Di tengah kaum muslimin sendiri, doktrinasi sami’naa wa atha’naa kepada ulil amri dan fatwa ulama haram golput memicu polarisasi internal yang berbeda dibandingkan tahun-tahun sebelumnya. Banyak tokoh muslim dan figur publik meredam gejolak kekecewaan masyarakat dengan menaruh harapan perubahan pada salah satu pasangan calon presiden dan wakil presiden yang dirasa lebih pro Islam.
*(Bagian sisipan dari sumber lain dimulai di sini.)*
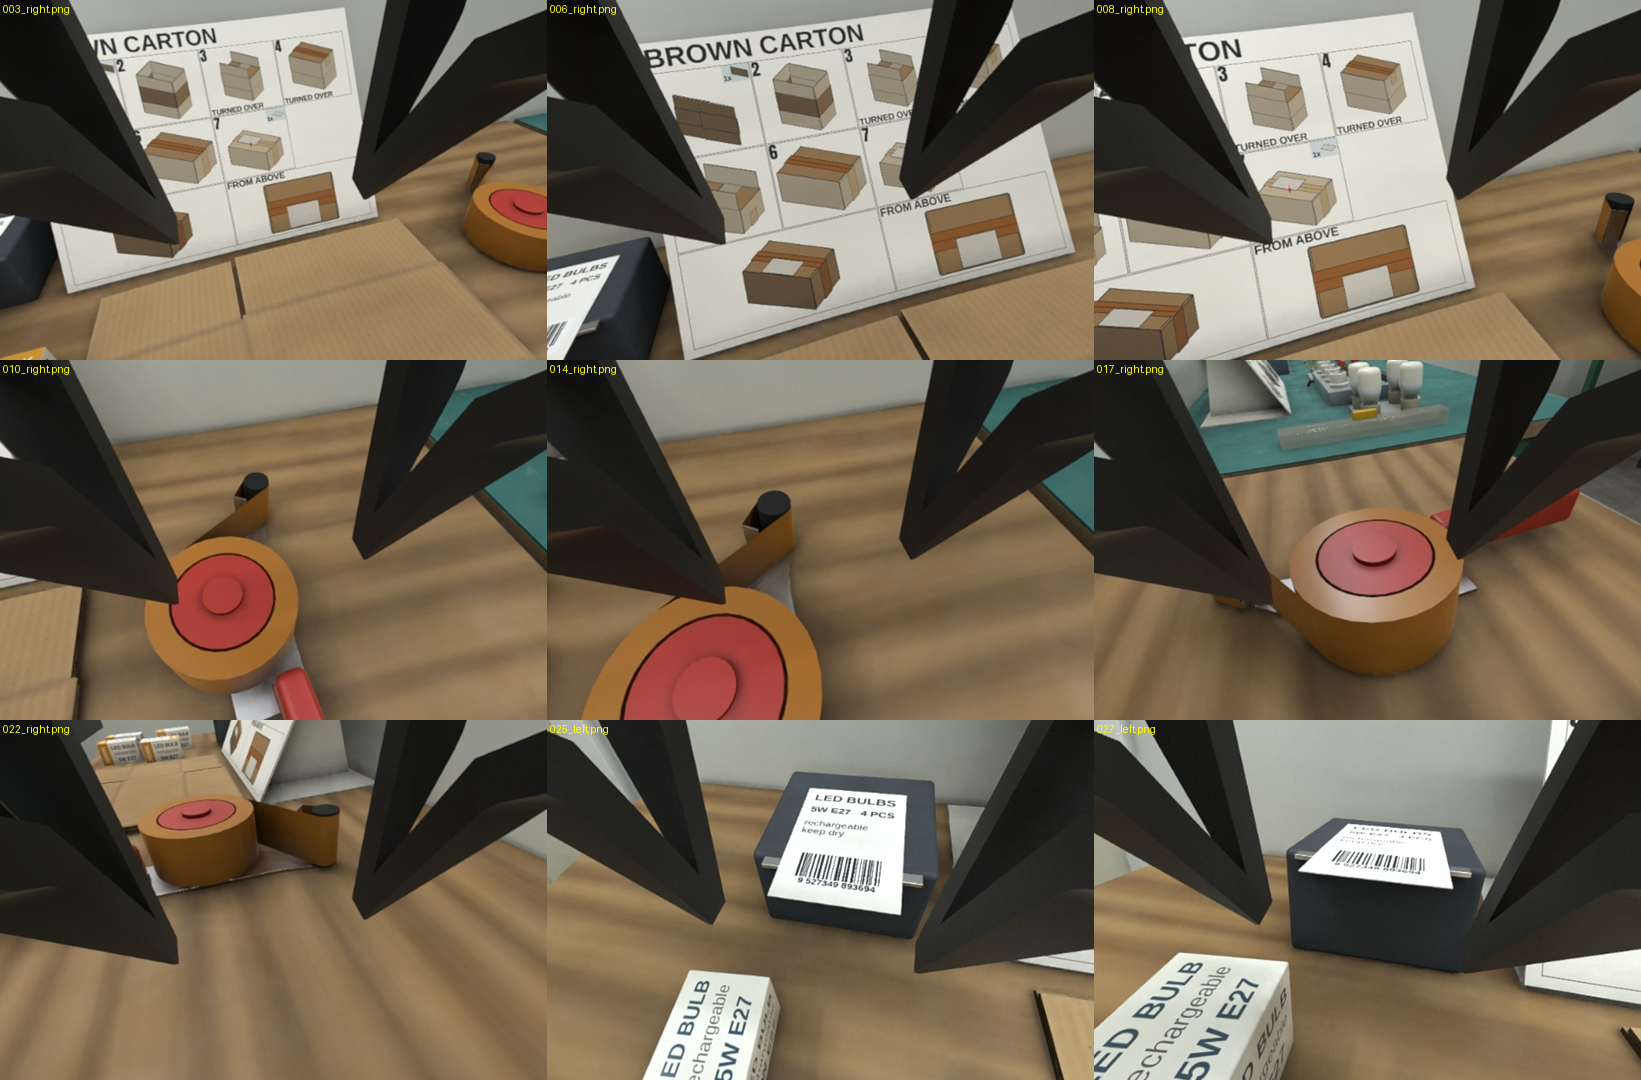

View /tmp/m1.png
Lucunya, golput dilarang tapi mengusung visi penerapan hukum Islam tidak mau. Lalu dari mana kriteria pro Islam bisa dibuktikan? Menurut mereka, apapun hasilnya nanti, yang terpenting rakyat harus menyalurkan suaranya melalui pemilu jika menginginkan perubahan.
Mahar politik pemilu tahun ini ditengarai mencapai lima triliun rupiah. Selain berbiaya mahal, demokrasi sebetulnya sudah terbukti gagal menjadi jalan perubahan ke arah Islam. Contohnya sebagaimana yang pernah dialami partai FIS di Aljazair dan Ikhwanul Muslimin di Mesir. Keduanya menyatakan diri sebagai partai politik berideologi Islam, sama-sama memenangkan pemilu dan tengah bersiap merancang perubahan ke arah Islam. Naas tidak butuh waktu lama, upaya mereka dijegal oleh militernya sendiri karena dianggap menghambat demokrasi di negaranya.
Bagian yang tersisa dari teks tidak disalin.